Managed care uncertainty helps lead to delay
Ambiguity in Stitt’s proposal to implement Medicaid managed care — the use of an intermediary to orchestrate health care services for a specific population with the goal of controlling costs and improving outcomes — has led to urban and rural lawmakers alike hearing concerns from hospital administrators. Top managed care organizations include for-profit companies that have created mixed results in other states.
“In the Senate, we kept the finance away from the delivery,” Thompson said. “And even today, the governor has not made a decision on how we will deliver the care. So there are rumors going out that we are going to managed care. That’s just a rumor. That’s not been decided at all.”
Were the House and Senate joint appropriations committees to advance SB 1046’s new hospital fee without specific details about Stitt’s managed care proposal, however, some lawmakers feared the Legislature would lose leverage in 2020’s highest-profile policy debate.
“I think that causes discussion,” Thompson said. “For me personally, I’m always concerned about the welfare of the people.
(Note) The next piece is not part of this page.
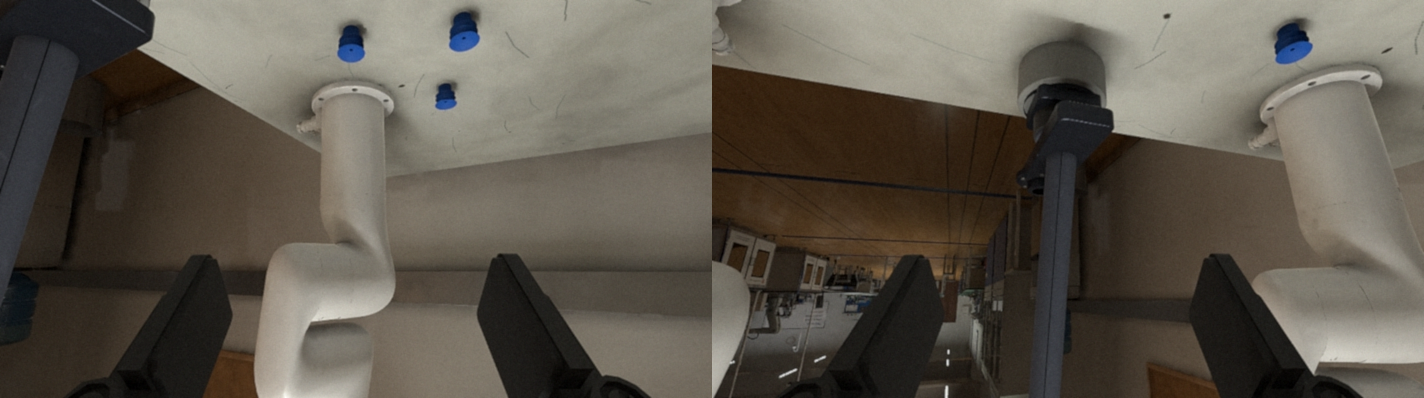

But keep in mind that the Legislature has never directed how care is carried out. Whenever the (Oklahoma) Health Care Authority was started in 1992, they were instructed to take care of the people of Oklahoma. And while we have talked about InsureOklahoma or Aged, Blind and Disabled — we’ve said we’ve got ditches on both sides — but we’ve left the executive branch to be able to do that. Now, are there ongoing discussions? Absolutely.”
Minutes before Wednesday’s House JCAB meeting convened, the Oklahoma Policy Institute distributed an email about the pending SB 1046 vote, calling it “an attempt to fund the governor’s hastily assembled and untested plan.” OPI asked people to call their legislators and ask that they vote against the bill.
OPI has strongly endorsed SQ 802 and has encouraged the Legislature to expand Medicaid for much of the past decade.
(Editor’s note: The Oklahoma Hospital Association is a sponsor of the Sustainable Journalism Foundation.)